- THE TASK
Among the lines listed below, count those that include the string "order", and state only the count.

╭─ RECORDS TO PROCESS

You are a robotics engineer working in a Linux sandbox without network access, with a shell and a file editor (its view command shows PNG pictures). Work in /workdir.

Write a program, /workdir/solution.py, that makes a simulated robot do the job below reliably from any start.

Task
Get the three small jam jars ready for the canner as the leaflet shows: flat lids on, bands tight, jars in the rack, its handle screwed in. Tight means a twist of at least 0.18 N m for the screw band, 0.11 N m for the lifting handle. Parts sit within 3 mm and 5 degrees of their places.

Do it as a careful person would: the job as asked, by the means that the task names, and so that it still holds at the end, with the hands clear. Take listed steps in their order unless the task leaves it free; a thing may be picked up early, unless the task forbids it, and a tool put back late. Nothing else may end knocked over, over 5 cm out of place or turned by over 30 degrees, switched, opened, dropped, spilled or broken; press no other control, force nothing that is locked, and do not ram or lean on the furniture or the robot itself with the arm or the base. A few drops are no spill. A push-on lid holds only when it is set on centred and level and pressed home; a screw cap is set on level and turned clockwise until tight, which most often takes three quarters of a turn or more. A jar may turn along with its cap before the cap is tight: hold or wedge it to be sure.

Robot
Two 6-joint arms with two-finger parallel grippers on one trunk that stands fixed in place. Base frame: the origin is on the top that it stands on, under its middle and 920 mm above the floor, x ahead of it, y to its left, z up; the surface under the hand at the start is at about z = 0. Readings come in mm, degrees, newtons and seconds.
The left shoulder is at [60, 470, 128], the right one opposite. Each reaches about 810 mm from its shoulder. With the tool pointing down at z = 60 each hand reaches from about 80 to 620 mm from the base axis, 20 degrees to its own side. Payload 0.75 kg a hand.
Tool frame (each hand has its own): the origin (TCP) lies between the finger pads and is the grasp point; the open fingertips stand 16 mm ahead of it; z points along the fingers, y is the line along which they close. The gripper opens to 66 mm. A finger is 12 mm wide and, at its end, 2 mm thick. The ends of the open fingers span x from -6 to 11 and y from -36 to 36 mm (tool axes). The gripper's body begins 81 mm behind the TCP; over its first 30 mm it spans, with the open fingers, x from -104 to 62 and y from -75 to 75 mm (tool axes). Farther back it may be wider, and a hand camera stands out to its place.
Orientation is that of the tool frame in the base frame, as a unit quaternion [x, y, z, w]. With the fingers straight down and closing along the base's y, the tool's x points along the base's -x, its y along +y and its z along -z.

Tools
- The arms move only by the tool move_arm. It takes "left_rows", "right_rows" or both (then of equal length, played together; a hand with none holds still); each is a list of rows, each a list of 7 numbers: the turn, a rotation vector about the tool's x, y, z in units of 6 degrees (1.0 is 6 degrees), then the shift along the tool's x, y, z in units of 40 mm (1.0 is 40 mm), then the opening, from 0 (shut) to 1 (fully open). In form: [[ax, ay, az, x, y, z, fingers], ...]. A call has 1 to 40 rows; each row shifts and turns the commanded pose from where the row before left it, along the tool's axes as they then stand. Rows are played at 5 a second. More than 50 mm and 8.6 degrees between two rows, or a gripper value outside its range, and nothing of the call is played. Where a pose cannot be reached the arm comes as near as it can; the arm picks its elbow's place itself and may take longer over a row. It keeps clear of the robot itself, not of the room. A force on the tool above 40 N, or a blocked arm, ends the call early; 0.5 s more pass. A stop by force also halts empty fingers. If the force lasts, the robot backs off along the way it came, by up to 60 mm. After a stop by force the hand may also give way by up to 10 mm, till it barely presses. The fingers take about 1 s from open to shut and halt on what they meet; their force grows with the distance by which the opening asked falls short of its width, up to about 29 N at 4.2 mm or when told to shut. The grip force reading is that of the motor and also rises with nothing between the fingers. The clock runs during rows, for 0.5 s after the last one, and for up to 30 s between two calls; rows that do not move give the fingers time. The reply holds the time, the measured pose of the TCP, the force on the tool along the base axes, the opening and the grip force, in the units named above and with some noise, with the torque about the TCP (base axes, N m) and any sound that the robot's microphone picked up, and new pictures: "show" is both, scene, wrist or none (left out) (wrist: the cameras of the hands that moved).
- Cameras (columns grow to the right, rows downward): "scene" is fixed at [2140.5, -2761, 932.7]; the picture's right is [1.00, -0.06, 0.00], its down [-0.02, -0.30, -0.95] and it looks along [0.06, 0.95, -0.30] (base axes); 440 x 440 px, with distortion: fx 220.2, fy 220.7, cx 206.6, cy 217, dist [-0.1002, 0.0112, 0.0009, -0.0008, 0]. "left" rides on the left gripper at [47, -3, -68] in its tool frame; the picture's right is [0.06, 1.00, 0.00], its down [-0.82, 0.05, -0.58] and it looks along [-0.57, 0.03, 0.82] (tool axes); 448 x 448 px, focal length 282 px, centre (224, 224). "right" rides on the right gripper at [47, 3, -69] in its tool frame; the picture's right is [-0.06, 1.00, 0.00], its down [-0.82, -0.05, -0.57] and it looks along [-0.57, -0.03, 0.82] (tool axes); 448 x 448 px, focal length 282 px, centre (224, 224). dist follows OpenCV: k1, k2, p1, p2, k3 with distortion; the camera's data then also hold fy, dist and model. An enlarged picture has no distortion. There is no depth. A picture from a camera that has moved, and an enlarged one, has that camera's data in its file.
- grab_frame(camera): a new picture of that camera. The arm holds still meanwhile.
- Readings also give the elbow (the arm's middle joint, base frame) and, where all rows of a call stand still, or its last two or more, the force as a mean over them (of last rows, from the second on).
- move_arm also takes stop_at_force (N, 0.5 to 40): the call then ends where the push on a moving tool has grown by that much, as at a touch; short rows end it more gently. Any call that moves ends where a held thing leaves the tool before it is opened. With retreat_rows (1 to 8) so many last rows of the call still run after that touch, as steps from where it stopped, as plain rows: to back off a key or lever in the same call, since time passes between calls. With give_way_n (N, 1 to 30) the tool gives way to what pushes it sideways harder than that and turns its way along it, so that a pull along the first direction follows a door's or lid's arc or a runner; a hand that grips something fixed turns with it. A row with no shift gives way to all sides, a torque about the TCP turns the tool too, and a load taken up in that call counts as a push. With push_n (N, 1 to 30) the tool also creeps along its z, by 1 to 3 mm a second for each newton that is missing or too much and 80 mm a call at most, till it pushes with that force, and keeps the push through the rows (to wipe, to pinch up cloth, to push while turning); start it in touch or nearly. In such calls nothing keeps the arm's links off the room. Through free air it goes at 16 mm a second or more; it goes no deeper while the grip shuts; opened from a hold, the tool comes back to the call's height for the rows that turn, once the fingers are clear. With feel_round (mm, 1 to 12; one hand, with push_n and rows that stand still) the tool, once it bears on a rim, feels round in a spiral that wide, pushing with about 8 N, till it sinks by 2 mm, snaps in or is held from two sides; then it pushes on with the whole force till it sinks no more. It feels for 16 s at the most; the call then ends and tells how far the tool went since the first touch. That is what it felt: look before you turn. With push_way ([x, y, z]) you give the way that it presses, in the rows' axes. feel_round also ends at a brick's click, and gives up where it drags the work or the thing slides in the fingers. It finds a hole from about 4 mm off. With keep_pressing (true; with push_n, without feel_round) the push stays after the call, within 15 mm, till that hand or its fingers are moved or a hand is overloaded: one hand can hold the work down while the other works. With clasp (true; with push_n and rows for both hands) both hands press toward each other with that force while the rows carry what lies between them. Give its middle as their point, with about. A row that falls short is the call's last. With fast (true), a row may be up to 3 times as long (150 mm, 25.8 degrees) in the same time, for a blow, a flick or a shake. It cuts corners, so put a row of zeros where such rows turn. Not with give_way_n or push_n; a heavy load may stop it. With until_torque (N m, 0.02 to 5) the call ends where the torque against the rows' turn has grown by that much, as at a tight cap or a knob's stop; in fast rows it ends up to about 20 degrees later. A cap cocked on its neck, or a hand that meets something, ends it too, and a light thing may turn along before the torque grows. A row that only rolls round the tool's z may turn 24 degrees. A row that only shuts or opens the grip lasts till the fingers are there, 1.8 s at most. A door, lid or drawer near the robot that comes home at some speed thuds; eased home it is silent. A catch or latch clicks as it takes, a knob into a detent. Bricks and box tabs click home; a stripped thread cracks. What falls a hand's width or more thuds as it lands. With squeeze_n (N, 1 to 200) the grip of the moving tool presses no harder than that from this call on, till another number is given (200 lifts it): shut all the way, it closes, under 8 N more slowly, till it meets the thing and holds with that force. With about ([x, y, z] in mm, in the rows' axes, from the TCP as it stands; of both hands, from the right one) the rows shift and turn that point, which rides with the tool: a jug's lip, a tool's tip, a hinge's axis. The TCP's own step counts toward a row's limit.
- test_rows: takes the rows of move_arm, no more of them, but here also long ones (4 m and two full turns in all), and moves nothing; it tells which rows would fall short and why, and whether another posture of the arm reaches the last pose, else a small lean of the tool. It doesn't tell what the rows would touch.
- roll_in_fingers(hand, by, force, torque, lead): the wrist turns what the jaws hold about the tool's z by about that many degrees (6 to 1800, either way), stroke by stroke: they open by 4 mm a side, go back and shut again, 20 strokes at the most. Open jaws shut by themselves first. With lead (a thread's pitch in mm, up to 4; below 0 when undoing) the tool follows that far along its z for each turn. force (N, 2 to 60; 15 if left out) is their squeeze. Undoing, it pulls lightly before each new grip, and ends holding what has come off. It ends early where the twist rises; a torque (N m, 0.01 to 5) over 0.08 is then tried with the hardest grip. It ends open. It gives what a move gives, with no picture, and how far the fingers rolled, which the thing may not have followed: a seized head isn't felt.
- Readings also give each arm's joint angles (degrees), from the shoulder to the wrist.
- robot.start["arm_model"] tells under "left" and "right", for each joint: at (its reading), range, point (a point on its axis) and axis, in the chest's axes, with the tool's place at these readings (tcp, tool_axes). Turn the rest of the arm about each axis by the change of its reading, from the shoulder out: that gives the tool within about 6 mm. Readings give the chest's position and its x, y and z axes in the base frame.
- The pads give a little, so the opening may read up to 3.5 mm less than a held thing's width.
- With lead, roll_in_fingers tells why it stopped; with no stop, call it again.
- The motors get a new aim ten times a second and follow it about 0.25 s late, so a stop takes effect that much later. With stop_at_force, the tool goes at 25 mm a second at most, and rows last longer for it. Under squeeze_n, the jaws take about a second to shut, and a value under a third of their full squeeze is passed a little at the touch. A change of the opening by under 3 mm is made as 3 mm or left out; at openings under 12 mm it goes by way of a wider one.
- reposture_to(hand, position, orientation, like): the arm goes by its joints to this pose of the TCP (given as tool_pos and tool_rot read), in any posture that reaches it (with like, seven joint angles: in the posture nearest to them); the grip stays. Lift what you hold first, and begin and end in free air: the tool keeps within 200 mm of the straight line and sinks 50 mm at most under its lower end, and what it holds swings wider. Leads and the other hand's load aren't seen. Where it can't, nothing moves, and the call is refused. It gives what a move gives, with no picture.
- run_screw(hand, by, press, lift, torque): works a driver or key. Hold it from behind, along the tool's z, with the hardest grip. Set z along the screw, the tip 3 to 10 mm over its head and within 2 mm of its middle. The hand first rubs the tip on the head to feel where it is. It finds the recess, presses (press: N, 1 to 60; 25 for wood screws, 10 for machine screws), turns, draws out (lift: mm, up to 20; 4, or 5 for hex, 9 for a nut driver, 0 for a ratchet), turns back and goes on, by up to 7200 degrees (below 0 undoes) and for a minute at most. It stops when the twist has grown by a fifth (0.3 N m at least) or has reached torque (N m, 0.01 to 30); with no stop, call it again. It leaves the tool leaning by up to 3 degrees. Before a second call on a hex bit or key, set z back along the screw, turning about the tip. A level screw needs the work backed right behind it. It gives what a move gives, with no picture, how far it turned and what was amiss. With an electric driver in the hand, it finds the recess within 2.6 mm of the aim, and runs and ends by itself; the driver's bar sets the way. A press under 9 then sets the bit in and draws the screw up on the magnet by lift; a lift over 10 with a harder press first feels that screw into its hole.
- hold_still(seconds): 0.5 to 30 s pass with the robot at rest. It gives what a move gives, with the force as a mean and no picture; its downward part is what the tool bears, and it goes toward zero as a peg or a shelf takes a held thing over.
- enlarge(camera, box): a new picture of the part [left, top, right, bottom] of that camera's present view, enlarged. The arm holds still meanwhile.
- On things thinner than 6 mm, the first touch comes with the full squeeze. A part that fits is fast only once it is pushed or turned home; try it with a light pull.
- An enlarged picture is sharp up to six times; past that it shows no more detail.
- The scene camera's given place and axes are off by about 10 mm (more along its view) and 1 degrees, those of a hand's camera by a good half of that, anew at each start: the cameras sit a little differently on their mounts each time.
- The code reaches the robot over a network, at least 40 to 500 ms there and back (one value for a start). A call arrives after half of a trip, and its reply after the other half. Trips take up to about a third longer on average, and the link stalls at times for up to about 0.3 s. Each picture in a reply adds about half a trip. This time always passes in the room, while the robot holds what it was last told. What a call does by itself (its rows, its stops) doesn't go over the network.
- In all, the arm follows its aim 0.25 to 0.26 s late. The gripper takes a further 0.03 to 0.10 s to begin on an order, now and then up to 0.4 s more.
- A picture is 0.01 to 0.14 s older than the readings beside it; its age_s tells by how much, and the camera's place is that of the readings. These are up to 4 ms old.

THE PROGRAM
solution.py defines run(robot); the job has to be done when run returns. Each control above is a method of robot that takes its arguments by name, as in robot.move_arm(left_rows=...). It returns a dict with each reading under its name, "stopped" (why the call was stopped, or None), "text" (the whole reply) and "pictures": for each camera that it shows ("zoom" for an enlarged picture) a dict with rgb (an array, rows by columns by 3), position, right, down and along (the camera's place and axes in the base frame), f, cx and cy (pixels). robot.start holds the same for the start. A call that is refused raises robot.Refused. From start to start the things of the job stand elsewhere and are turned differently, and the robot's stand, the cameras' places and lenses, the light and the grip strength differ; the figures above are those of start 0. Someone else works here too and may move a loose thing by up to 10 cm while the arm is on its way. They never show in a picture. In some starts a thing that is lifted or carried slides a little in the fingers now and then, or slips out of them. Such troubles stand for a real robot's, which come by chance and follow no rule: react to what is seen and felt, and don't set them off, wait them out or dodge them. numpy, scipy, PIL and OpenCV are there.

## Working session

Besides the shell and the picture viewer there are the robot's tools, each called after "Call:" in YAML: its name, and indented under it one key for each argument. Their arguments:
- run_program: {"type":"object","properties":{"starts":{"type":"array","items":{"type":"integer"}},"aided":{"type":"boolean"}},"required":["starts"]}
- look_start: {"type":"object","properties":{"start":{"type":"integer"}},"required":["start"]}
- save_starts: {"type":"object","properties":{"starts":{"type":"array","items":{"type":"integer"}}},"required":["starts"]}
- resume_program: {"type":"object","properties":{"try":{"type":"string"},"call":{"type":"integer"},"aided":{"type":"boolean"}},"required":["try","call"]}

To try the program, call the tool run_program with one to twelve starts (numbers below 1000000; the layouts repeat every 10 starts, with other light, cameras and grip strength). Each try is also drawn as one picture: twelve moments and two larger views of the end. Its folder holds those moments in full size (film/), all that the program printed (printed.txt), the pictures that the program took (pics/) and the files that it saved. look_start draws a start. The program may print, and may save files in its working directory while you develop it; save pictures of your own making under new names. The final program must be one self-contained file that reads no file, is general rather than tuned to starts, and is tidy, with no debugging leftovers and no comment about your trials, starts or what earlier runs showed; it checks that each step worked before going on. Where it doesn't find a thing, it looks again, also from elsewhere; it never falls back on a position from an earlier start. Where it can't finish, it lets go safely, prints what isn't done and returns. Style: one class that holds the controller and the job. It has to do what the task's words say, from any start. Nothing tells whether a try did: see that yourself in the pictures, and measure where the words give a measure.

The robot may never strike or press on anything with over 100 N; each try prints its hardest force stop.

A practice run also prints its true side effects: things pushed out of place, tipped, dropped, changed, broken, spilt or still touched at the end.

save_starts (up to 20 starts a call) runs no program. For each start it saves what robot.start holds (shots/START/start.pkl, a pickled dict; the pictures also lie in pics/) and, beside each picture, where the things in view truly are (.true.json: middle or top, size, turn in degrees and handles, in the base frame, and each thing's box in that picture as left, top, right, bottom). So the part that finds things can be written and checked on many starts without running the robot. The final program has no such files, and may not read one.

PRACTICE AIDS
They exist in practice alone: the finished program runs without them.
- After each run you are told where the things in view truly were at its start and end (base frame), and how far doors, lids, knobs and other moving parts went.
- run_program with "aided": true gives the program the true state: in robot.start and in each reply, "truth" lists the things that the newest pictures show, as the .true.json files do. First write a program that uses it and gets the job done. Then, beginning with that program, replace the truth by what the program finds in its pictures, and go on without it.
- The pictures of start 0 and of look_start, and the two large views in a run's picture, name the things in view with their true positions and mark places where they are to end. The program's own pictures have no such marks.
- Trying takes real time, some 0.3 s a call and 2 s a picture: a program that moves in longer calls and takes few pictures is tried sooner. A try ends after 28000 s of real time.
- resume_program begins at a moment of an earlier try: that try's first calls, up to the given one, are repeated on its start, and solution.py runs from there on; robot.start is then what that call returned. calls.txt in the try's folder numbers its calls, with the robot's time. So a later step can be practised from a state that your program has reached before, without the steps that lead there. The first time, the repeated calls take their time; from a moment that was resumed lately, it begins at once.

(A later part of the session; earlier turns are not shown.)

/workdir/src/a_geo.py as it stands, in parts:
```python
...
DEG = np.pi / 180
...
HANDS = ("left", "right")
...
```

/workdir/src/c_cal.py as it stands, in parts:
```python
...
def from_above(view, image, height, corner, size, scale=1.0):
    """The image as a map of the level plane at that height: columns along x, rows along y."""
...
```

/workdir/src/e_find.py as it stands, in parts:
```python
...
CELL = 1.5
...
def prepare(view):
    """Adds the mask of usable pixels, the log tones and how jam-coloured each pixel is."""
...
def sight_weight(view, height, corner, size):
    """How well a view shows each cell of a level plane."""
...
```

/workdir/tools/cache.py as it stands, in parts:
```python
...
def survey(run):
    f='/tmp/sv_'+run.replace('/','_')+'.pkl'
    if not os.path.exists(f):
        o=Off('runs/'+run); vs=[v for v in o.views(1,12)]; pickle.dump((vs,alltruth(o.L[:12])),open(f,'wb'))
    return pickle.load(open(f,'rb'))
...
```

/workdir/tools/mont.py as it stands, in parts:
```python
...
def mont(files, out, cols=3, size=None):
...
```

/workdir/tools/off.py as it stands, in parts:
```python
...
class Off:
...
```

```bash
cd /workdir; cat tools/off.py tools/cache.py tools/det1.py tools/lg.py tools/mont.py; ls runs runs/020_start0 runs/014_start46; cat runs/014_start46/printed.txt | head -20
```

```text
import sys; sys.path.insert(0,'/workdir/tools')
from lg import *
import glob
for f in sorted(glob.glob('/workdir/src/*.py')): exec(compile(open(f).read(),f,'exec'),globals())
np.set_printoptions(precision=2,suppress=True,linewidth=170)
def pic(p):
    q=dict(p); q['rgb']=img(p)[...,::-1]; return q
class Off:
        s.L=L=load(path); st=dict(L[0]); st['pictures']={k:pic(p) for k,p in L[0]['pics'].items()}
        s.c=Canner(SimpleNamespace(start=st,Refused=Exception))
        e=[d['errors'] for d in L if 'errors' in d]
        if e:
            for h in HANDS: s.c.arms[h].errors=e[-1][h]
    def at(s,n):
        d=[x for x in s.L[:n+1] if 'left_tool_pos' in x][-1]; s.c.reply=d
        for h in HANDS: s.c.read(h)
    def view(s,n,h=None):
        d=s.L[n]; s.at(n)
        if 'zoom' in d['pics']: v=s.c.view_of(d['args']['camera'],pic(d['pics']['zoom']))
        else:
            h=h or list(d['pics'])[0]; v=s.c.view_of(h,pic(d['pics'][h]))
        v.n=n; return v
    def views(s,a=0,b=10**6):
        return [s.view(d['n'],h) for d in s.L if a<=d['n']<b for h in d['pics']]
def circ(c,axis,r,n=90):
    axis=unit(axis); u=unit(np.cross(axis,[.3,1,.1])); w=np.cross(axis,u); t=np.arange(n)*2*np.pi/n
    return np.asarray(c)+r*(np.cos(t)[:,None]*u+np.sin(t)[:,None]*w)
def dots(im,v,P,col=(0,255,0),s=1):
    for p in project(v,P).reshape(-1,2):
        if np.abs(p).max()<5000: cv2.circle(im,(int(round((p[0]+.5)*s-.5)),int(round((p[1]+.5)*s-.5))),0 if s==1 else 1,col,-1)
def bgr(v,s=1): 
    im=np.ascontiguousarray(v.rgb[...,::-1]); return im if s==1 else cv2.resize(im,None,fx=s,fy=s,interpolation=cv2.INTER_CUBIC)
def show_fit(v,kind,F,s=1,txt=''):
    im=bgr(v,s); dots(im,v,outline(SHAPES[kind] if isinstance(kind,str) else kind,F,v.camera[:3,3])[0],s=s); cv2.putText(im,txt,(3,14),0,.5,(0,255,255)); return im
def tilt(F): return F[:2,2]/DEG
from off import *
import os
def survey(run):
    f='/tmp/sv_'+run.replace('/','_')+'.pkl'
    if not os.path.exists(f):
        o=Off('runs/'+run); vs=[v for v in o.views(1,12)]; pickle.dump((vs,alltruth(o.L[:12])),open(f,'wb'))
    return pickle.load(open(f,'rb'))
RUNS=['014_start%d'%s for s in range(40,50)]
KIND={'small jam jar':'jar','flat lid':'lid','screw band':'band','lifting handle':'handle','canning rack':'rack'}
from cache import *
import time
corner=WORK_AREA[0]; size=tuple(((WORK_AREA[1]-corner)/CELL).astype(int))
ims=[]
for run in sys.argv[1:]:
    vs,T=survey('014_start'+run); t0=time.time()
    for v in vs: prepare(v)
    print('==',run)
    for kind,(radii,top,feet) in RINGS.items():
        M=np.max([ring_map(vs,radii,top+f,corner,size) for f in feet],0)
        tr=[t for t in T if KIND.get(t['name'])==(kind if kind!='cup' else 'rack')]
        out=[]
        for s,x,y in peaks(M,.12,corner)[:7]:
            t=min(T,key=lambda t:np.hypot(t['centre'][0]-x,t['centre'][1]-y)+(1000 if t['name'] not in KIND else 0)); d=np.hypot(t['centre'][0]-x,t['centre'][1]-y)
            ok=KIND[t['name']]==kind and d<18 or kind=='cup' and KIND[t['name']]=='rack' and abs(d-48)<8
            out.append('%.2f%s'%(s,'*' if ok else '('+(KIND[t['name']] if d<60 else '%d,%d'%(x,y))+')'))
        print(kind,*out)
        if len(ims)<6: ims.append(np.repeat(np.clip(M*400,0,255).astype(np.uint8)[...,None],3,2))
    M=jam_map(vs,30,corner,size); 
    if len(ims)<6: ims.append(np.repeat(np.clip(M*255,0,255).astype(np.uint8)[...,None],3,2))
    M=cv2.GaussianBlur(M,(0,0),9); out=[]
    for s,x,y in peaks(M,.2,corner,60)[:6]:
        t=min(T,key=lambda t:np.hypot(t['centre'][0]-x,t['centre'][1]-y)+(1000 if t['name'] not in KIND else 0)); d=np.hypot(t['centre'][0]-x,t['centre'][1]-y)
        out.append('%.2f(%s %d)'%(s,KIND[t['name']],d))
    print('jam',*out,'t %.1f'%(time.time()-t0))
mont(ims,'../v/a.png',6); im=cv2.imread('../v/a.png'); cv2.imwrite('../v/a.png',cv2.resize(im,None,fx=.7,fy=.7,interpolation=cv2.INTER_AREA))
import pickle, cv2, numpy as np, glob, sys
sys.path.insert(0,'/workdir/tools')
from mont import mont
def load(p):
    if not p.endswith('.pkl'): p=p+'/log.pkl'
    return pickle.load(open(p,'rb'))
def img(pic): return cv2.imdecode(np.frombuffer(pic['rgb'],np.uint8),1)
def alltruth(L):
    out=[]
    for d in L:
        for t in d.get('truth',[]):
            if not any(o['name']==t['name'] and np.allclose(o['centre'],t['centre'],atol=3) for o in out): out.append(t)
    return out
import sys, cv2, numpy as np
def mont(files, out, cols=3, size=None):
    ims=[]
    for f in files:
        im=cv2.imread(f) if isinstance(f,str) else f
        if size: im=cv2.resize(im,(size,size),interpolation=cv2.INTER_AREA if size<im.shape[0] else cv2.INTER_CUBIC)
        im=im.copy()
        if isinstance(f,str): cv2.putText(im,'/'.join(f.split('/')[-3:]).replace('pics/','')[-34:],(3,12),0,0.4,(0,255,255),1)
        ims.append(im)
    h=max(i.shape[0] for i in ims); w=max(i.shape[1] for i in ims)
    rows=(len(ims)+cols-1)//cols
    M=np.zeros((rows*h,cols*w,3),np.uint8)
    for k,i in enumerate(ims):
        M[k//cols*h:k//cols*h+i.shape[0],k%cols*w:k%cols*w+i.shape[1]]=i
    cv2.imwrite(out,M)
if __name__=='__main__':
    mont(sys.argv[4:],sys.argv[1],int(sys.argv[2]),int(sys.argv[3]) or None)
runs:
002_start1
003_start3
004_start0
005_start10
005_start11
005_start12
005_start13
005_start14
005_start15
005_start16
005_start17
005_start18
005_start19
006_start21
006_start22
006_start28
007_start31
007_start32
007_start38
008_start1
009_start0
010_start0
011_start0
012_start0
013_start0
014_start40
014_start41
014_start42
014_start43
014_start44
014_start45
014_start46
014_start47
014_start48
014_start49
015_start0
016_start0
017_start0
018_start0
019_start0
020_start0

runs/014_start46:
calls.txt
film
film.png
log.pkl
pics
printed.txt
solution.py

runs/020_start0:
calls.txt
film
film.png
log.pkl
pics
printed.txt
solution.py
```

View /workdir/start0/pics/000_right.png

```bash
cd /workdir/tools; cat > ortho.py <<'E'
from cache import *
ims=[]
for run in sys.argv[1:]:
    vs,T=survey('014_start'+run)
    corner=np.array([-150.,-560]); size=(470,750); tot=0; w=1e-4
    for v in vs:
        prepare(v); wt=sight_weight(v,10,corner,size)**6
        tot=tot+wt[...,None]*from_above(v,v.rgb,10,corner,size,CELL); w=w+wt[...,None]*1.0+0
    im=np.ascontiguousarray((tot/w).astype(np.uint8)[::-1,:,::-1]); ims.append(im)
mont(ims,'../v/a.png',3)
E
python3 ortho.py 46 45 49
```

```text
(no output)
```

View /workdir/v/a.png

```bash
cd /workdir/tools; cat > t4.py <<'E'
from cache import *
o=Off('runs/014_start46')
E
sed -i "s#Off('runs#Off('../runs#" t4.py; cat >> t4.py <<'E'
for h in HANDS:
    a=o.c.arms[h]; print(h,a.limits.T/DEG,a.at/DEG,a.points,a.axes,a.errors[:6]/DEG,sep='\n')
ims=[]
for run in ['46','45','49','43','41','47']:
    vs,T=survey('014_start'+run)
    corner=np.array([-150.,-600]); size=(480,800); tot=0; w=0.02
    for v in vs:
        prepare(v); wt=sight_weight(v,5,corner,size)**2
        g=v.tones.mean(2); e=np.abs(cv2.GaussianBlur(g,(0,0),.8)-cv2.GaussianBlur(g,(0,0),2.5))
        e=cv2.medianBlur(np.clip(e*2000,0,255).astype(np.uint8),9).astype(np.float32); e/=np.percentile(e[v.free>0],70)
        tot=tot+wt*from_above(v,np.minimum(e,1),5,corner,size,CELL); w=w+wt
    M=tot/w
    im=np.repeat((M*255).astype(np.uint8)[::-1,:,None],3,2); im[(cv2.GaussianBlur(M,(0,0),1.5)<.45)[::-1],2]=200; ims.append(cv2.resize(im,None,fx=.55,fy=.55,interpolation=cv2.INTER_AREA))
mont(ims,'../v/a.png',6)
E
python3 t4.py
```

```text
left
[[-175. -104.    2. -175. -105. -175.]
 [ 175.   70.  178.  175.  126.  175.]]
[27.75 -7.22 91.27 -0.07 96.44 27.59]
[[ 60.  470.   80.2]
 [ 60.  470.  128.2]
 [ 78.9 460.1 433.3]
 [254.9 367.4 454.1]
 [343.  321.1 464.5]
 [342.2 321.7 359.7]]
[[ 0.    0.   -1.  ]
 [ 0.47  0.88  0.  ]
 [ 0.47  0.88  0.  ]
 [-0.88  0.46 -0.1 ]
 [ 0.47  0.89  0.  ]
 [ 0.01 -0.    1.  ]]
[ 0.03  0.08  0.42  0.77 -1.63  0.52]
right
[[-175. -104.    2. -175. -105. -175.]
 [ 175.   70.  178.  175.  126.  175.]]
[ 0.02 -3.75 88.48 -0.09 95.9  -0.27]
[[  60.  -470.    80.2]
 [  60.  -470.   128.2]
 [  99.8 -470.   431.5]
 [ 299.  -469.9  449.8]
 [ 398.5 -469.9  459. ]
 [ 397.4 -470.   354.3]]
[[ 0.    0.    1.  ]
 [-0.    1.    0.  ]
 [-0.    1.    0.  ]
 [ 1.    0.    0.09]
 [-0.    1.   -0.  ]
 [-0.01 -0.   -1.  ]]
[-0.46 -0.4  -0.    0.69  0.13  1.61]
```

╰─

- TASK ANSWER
2